One of the paper’s intriguing findings is that the difficulty of the task scales with dispersion, but can be mitigated by training regimes that emphasize multi-turn reasoning and real-world dialogue patterns. This hints at a broader takeaway: if we want AI that can coordinate tools in a real social setting—meeting planning among friends, triaging customer support, or orchestrating a team’s calendar during a sprint—we may need to embrace and simulate messy, distributed communication as a fundamental part of learning, not an afterthought or an add-on.
In terms of benchmarks, DICE-BENCH fills a crucial niche. It explicitly tests multi-round and multi-party dynamics, something many existing datasets only hint at. Its metric, DICE-SCORE, provides a quantitative lens on how hard a given dialogue is for an AI to navigate, independent of sheer token counts. Taken together, the dataset and the score create a feedback loop: as models improve, researchers can design more challenging, more realistic dialogues that push the state of the art toward tools that collaborate with humans in authentic, context-rich ways.
What’s surprising and what’s next
Several surprises surface in the study. For one, the distribution of information across voices and turns is a potent predictor of success, sometimes more telling than total input length. For another, even models with enormous context windows can falter when the essential cues are not co-located in a single turn. That reframes what we should value in model design: not just longer memories, but smarter memory architectures that track dependencies across participants and rounds.
Beyond model architecture, the paper nudges us to rethink how we construct tool ecosystems. If a tool graph underpins multi-round logic, then future AI systems could benefit from explicit, human-readable representations of tool dependencies. This could enable better debugging, explainability, and even human oversight when the AI sequences complex steps across several tools. The authors’ approach—synthetic dialogues guided by a tool graph, enriched by personas, and validated by humans—also suggests a practical blueprint: test AI in scenarios that resemble the messy human world, not sanitized lab tasks.
There are limits, as the authors acknowledge. Long conversations still strain the available token budgets, and some tool-specific models struggle with JSON-format outputs or dynamic turn-taking when the orchestrator’s behavior isn’t perfectly predictable. Still, they’ve opened a path forward: broaden domain coverage, refine evaluation strategies beyond strict formatting, and experiment with orchestrator protocols that better mimic human conversation. The work is already public, with code and data available for researchers who want to push this frontier even further.
In a sense, DICE-BENCH frames a new challenge for AI designers: build systems that aren’t just clever at one-shot prompts or isolated API calls, but that can weave together ideas, voices, and dependencies into coherent, reliable actions after many turns. The researchers at Seoul National University, along with their collaborators, have given the field a map for that journey and a compass to gauge progress as we chart uncharted conversational territory.

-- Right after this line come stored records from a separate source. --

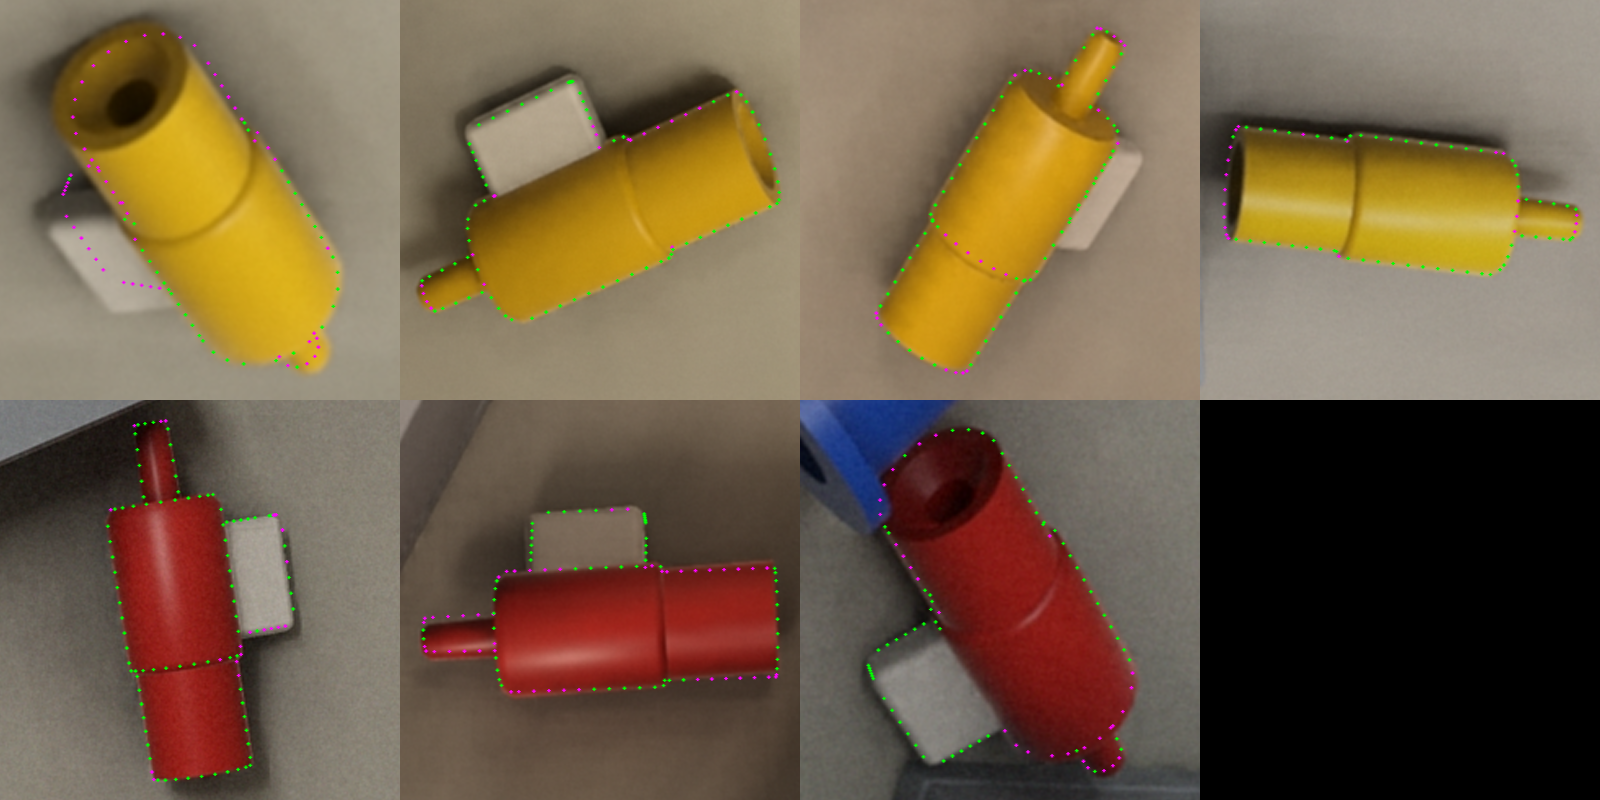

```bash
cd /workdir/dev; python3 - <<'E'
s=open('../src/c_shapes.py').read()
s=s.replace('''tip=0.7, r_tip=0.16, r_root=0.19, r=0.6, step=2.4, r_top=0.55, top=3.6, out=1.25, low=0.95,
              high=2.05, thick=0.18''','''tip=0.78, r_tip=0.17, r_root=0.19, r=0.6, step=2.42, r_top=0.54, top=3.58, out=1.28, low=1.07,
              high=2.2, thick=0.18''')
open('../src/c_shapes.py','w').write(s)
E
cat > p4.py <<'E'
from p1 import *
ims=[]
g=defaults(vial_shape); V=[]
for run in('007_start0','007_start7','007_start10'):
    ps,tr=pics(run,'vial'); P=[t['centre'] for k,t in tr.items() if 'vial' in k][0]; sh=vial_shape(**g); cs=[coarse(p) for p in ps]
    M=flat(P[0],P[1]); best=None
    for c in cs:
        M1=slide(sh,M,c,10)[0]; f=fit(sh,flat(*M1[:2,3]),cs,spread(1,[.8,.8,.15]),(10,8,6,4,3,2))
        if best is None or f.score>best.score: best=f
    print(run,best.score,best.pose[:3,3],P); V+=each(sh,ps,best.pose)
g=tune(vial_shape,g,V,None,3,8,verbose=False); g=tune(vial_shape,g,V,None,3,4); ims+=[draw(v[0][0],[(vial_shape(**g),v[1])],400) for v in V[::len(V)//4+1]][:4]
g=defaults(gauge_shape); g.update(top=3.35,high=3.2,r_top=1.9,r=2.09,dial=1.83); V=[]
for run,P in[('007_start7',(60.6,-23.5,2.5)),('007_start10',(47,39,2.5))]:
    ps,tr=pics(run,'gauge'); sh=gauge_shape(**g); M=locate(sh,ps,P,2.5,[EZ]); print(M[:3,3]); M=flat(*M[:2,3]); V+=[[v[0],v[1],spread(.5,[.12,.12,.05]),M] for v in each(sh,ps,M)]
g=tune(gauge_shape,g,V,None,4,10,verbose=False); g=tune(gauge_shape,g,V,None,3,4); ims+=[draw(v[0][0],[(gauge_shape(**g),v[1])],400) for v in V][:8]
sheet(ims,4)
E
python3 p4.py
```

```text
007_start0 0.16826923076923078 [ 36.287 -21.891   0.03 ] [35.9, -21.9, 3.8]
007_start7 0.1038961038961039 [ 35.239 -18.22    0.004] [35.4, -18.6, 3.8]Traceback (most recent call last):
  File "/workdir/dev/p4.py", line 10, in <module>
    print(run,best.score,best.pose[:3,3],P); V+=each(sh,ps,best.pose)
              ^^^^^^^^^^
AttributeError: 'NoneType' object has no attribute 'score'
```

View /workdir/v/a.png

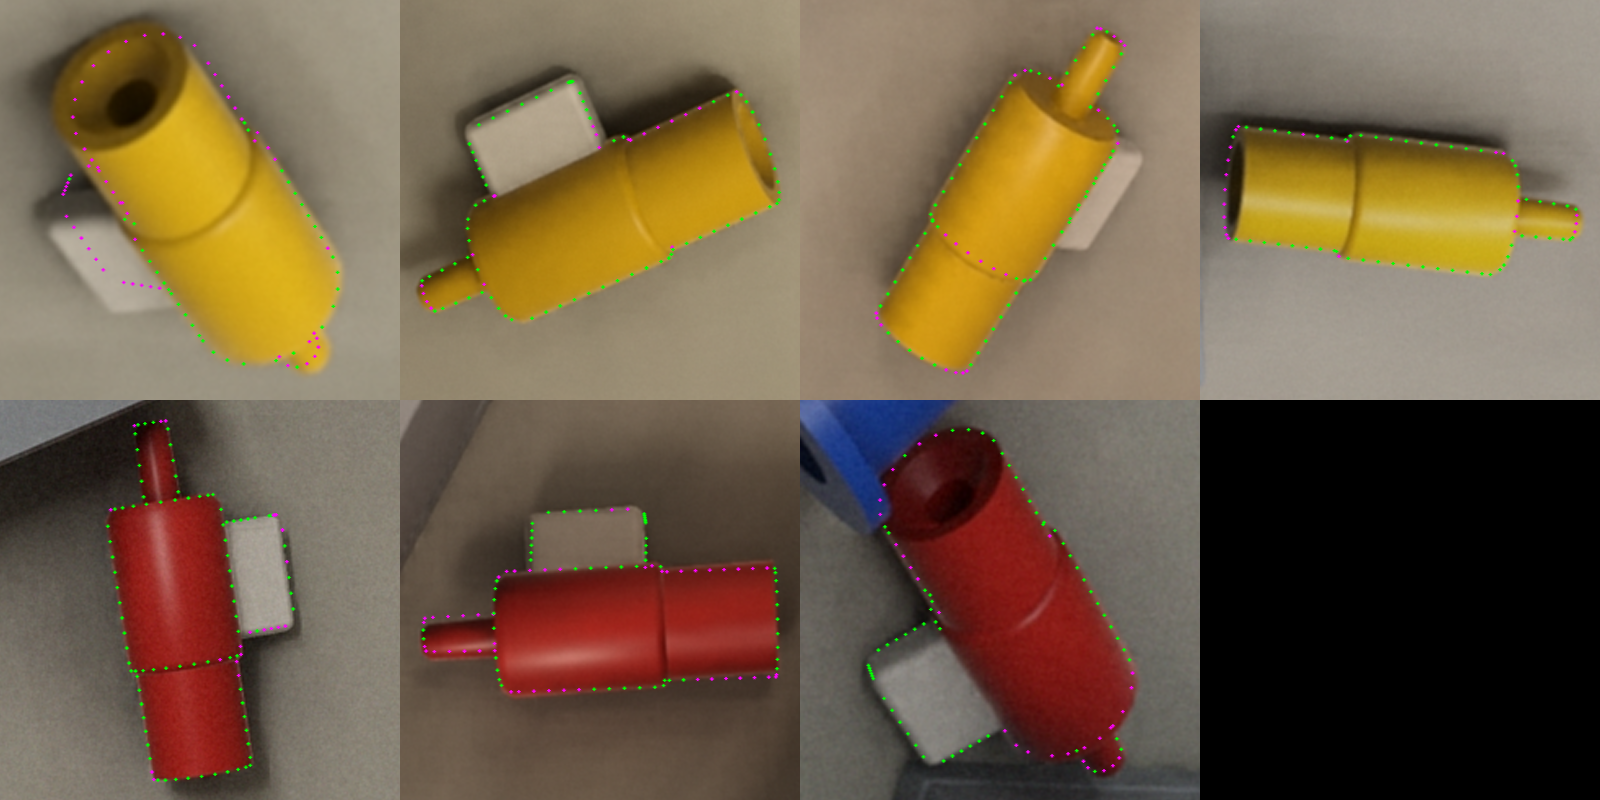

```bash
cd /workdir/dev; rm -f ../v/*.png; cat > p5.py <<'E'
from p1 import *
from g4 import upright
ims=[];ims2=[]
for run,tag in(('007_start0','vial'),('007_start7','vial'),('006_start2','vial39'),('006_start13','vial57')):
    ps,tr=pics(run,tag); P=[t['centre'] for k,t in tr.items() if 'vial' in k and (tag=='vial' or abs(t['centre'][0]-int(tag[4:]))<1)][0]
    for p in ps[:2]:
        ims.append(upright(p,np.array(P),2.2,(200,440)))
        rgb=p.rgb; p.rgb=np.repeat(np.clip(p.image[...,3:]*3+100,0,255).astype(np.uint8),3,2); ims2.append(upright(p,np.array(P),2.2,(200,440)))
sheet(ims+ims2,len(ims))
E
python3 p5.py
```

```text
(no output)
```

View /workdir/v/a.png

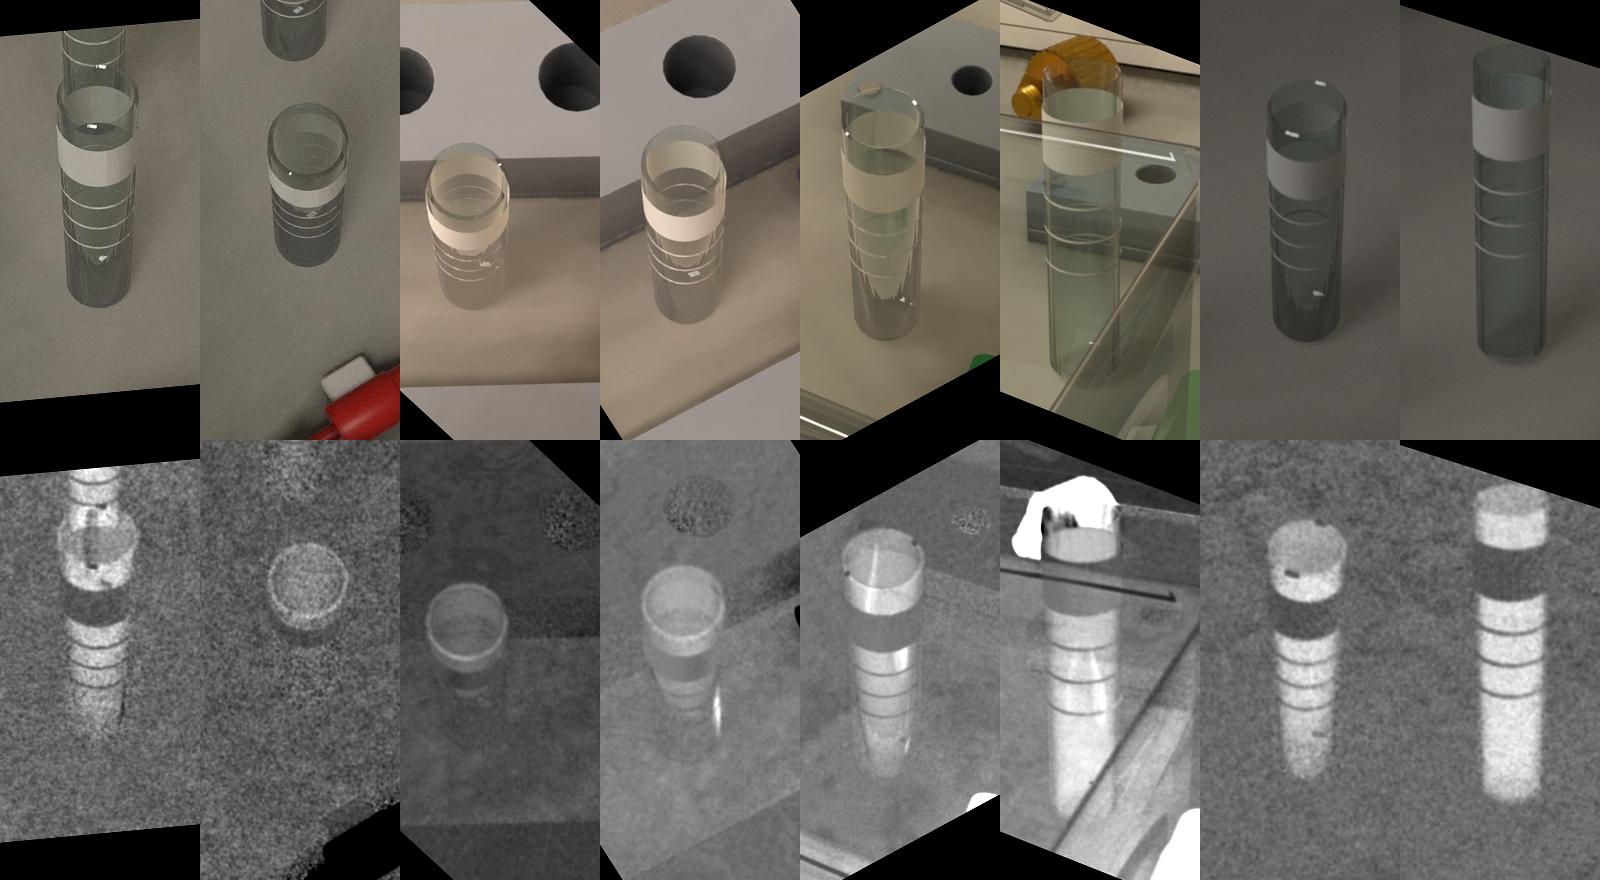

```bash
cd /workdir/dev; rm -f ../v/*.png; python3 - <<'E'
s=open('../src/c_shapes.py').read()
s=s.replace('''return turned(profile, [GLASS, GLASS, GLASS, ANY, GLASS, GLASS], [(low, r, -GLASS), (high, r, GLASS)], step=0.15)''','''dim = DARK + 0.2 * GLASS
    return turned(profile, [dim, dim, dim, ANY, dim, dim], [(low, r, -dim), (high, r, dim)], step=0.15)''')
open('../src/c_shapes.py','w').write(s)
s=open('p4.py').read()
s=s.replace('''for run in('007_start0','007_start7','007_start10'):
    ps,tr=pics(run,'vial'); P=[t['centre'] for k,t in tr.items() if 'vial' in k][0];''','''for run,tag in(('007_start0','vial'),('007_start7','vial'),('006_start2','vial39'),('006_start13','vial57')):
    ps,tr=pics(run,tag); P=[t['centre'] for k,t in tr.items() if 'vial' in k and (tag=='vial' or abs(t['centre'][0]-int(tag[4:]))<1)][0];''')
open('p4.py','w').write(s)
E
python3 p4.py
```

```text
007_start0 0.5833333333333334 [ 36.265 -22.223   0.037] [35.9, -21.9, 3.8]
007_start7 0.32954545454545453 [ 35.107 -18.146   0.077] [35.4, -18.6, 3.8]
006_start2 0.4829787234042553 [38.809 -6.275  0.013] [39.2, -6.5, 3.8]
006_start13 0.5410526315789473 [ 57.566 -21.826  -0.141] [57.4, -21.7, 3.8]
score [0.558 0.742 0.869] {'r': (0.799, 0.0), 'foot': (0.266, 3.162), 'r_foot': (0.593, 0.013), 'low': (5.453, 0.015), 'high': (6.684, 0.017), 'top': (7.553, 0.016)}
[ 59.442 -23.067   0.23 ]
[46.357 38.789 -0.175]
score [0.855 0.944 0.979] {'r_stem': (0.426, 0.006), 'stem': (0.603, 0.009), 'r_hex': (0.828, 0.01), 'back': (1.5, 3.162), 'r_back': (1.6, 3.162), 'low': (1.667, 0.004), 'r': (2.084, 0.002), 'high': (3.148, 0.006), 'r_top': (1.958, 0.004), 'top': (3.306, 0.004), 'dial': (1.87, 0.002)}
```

The big takeaway is that realism in AI tool use isn’t a one-turn problem; it’s a choreography problem. If your assistant can learn to listen across a group, track what each speaker implies, and plan a sequence of interdependent tool calls, it will feel less like a calculator and more like a capable teammate. DICE-BENCH shows us where the choreography fails today and, more importantly, where it can begin to succeed tomorrow.